My listening expression sharpens and I make eye contact with her. "What kind of problem?"

"The Styx Collective is disputing the results." She says. "They are agitating for a deathmatch between the top three contenders."

"Do they even have anyone in the top three?" I ask.

Klesean gives me a small, mischievous smile. "No they do not. Styx's reaction to any dispute is to call a deathmatch. I think their management is smarting over several poor wagers they made."

"They are making noise, but is it actually affecting anything?" I ask.

"No." She says. "The competition is over, this is just a wrap up. Besides, setting up a non-narrative deathmatch would require new negotiations especially since Styx isn't risking anything. Of course this is really about Minsk."

"The spy." I say, earning a nod. "What was he doing?"

"Driving Talent away." She says. "He was sneaky, subtle, but it all added up to less frequent contract re-up's. Of course the smoking gun was that all of those who did not re-up used him as a primary mental health provider."

"Did they go to another entertainment corporation?" I ask.

"No." She says. "He convinced them to go Outside, to join up with a commune. A commune that is in actuality an unpaid content generation arm of Styx. The people there are in virtual slavery, unable to survive outside of the commune and doing what they can to stay in it, or be cast out."

"So why was he interfering with me?" I ask.

She says. "He wanted to dragoon you into complaining about your pre-game Audience contact on camera to potentially disqualify you, and put you on the path to where you would be willing to run away. Your worth would be so low at that point we would probably not even pursue you and Minsk would have been oh so helpful."
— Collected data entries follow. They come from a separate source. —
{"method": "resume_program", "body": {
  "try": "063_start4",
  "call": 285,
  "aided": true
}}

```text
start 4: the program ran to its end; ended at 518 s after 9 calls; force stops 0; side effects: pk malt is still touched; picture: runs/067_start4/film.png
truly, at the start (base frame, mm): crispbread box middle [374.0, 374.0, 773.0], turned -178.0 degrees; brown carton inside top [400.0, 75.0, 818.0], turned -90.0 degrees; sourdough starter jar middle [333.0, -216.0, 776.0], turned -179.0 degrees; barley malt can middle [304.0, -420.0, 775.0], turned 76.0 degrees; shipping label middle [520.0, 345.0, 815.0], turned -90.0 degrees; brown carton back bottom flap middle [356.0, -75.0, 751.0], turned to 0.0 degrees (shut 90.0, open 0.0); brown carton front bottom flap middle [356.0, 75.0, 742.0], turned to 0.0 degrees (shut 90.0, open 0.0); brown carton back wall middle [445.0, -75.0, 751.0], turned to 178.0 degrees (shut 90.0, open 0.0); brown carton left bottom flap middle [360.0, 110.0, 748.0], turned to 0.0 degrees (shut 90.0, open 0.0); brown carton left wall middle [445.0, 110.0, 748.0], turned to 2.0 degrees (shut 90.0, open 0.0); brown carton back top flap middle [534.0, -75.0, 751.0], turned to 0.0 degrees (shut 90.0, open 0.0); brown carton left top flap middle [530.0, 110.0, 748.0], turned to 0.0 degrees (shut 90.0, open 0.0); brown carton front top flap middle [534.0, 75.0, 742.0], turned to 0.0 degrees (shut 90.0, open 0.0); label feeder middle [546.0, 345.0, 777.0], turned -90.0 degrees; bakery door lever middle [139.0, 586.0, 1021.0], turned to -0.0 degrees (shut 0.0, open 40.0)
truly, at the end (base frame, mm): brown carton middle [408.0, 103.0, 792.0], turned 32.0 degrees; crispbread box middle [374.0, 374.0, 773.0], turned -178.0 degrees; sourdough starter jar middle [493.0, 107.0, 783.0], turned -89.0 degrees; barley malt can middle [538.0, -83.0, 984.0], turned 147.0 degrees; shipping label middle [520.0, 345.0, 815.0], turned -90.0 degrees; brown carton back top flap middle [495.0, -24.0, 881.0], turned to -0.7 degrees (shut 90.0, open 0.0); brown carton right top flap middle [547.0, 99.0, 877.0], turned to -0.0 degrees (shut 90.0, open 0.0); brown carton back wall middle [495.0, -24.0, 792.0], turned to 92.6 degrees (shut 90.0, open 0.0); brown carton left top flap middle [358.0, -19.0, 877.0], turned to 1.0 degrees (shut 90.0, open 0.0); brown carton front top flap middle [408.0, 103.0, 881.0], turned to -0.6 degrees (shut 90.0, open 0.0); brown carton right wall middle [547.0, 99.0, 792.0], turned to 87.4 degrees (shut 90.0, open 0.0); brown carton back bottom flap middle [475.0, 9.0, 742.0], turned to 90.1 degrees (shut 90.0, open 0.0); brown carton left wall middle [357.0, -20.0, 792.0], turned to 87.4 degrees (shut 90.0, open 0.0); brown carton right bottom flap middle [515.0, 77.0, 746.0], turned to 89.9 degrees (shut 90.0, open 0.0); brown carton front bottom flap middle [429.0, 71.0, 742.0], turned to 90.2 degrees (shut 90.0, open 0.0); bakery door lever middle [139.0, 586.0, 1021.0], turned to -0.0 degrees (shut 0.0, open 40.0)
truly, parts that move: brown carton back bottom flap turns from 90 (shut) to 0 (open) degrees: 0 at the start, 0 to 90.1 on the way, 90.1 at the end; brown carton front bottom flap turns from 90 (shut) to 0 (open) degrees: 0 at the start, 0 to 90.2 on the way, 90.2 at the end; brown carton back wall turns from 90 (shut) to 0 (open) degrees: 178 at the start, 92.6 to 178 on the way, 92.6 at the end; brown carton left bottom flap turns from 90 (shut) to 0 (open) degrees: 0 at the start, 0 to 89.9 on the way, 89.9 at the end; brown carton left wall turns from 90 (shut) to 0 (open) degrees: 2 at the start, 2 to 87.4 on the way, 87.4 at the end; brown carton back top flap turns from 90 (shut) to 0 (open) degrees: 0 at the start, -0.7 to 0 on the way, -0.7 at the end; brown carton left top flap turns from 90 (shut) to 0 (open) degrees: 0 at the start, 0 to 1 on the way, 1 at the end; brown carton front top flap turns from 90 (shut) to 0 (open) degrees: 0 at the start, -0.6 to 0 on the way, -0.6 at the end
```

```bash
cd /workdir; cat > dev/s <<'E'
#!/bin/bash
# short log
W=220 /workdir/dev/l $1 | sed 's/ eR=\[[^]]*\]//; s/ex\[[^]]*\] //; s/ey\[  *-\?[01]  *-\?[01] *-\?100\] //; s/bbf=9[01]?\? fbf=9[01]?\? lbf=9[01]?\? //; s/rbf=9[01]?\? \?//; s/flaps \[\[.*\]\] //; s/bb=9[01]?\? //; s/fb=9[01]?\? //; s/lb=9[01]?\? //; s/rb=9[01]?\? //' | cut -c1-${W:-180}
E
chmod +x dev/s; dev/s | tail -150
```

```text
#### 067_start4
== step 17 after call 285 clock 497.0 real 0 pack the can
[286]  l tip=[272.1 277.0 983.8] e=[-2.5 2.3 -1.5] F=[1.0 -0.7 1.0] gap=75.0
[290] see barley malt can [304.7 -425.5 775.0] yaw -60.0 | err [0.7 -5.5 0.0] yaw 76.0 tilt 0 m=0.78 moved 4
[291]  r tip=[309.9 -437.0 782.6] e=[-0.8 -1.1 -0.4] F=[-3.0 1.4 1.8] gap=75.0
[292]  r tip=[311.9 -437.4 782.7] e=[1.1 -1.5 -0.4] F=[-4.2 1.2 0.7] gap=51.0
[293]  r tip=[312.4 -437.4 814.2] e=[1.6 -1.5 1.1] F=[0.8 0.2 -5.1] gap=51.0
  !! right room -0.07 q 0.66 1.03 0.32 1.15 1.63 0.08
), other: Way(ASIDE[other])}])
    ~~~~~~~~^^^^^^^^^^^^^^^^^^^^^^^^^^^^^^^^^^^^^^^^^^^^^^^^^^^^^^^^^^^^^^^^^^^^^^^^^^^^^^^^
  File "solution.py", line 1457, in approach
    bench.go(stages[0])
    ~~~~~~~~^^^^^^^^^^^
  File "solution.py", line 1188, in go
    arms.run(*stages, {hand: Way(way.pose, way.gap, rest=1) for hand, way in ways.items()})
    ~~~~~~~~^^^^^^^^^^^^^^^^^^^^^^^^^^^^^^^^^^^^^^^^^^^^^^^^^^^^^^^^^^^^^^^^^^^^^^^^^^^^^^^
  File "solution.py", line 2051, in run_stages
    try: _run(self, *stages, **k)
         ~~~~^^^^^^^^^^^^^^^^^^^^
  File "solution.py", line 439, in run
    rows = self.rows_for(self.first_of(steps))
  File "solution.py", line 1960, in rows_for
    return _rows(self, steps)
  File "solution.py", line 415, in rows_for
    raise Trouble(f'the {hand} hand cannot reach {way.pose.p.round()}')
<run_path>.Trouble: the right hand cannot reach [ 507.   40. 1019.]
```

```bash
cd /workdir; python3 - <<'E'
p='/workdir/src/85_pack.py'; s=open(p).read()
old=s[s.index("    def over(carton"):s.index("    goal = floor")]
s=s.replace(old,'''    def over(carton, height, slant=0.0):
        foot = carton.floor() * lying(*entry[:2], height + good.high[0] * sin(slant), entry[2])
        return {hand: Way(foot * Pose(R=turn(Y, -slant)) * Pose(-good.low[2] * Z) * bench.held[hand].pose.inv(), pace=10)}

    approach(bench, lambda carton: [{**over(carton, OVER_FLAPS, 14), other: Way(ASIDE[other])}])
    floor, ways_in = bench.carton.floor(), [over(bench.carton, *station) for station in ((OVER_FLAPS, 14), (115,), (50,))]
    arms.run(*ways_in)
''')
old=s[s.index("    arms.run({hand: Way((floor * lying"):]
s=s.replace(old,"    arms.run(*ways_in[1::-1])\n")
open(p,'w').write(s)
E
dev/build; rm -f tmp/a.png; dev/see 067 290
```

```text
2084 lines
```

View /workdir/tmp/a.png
I frown. "I know I am still greener than new leaves, but can you tell me what Styx wants?"

"The Styx collective specializes in high-volume low quality fare. And they have a large, fluid Audience share. They want to expand into different programming, but they do not want to give up their current output. They need new direct link widecasting slots and they want ours."

"Can't the Audience just make more?" I ask.

"They like the competition." She says. "Observing the competition in this economy they have created and maintain is as entertaining as the programming, and it directly affects them. Plus, upstarts can just use radio broadcast wavelengths that are not taken up for official uses."